The disposition we seek to work through in Emerge is therefore the post-tragic, which lies beyond the naïve optimism of the pre-tragic and the debilitating despair of the tragic. Zak Stein refers to the post-tragic epistemically as “a station of the self ... a dark knowledge ... what we sometimes call wisdom”. Marian Partington puts it poetically in terms of learning to hug a skeleton, and Bayo Akomolafe in terms of ‘meeting the monster’. The spirit of inquiry is to encounter reality in a way that reorients perception, helps us to consider where our individual and collective power lies, and then to channel that disquieting renewal into many different kinds of work in many different kinds of places after the event. To put the point in the therapeutic language of Carl Rogers: “The curious paradox is that when I accept myself just as I am, then I can change.”

With that in mind at a personal level, here’s the issue at a collective level: Many progressive visions of the future are premised on heroic assumptions about widespread cooperation and shared interests aligning at scale. There is abundant good will and ingenuity in the world, no doubt, and I believe in giving our better natures every possible chance. Still, the only pathways to a viable future for humanity that seem credible to me now are those that acknowledge the enduring realities of self-interest, competition, conflict, defection and corruption. I have been feeling this point acutely in relation to ecological collapse in particular, where ‘we’ are called to act. The core problem is the absence of any locus of shared power to generate cultural sensibility and policy coordination commensurate with our collective action challenge, and to see it through in the context of widespread political divergence and resistance. That indicates a different pattern entirely may have to emerge, but for that to happen the words we use will have to pre-figure it better than they do today.
 

Wewho?

Since language is one of the main active ingredients in social change, and since our most pressing ecological challenges call for unprecedented collective and coordinated action, we have no choice but to attend more carefully to the way we conceive and speak of ‘we’ – the most problematic pronoun of them all. I am not referring to a postmodern directive to be more diverse and inclusive. Rather, in the style of the best warrior-pedants, I seek to highlight that the problems we think of as economic or political or epistemic or technological or spiritual may all in some fundamental sense be problems of our grammar too.

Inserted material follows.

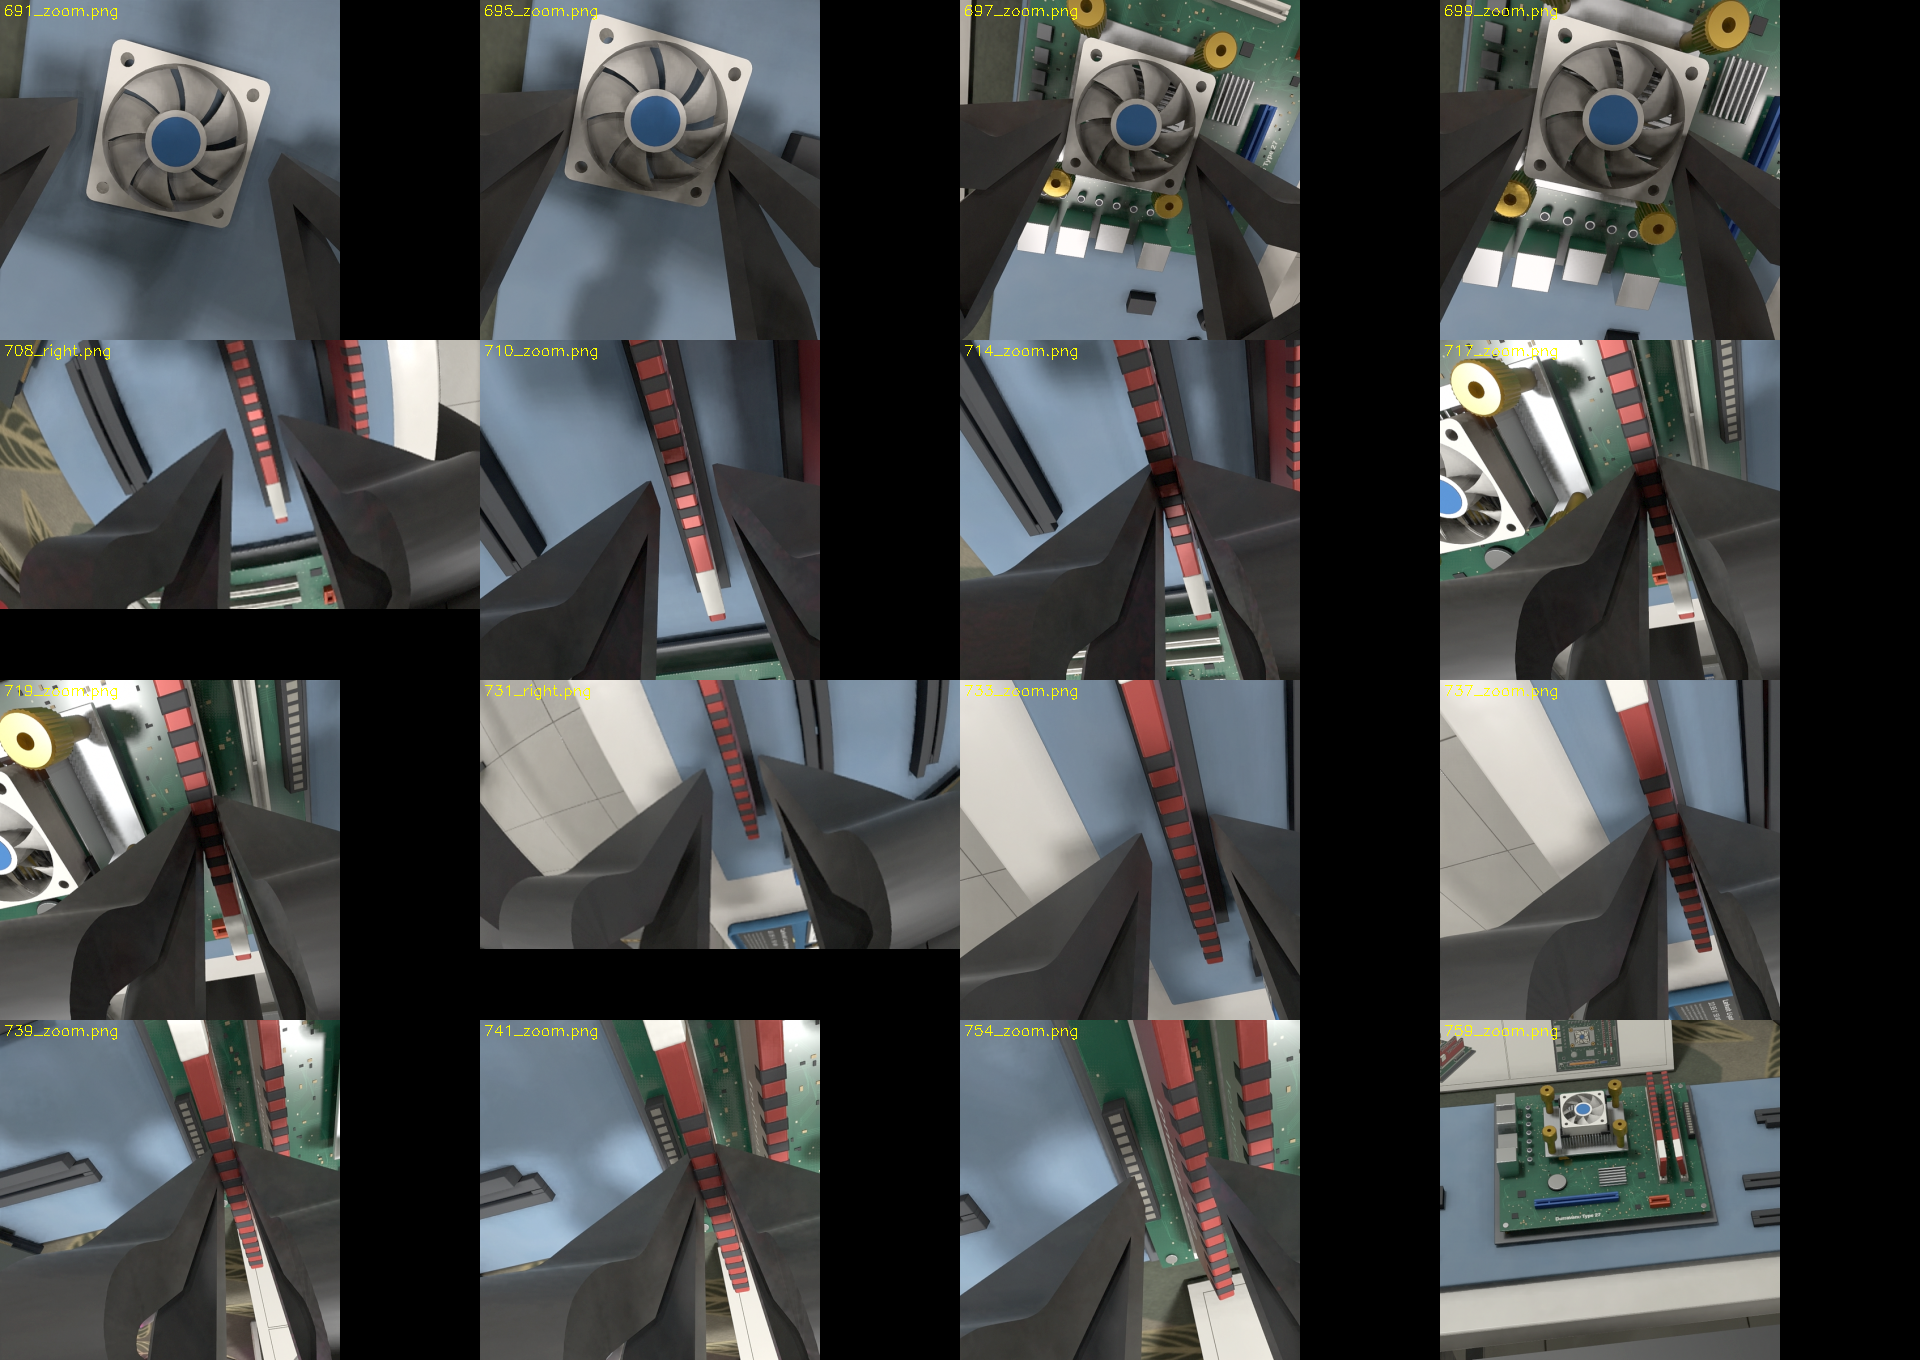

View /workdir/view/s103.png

The mostly unreflective way we use ‘we’ in our discussions of societal direction very often ignores varying perceptions, competing interests and power dynamics and thereby obscures the nature of the work that needs to be done. A figure/ground reversal is called for, in which there is a shift from assuming our collective perception, understanding and interests of the world are a stable vantage point; while the figure or situation we look at together is what remains in question. I think the challenge is the other way round, namely to immerse ourselves in our predicament in such a way that we see the We in question more clearly, and to prioritise acting on that. The main limitation with the idea that we face a climate emergency, for instance, is that there is no ‘we’ as such to address it. The We that wants to say there is an emergency is not the same We as the We that needs to hear it, and the We that needs to hear it has several different ideas about the nature of the We that should do something about it. 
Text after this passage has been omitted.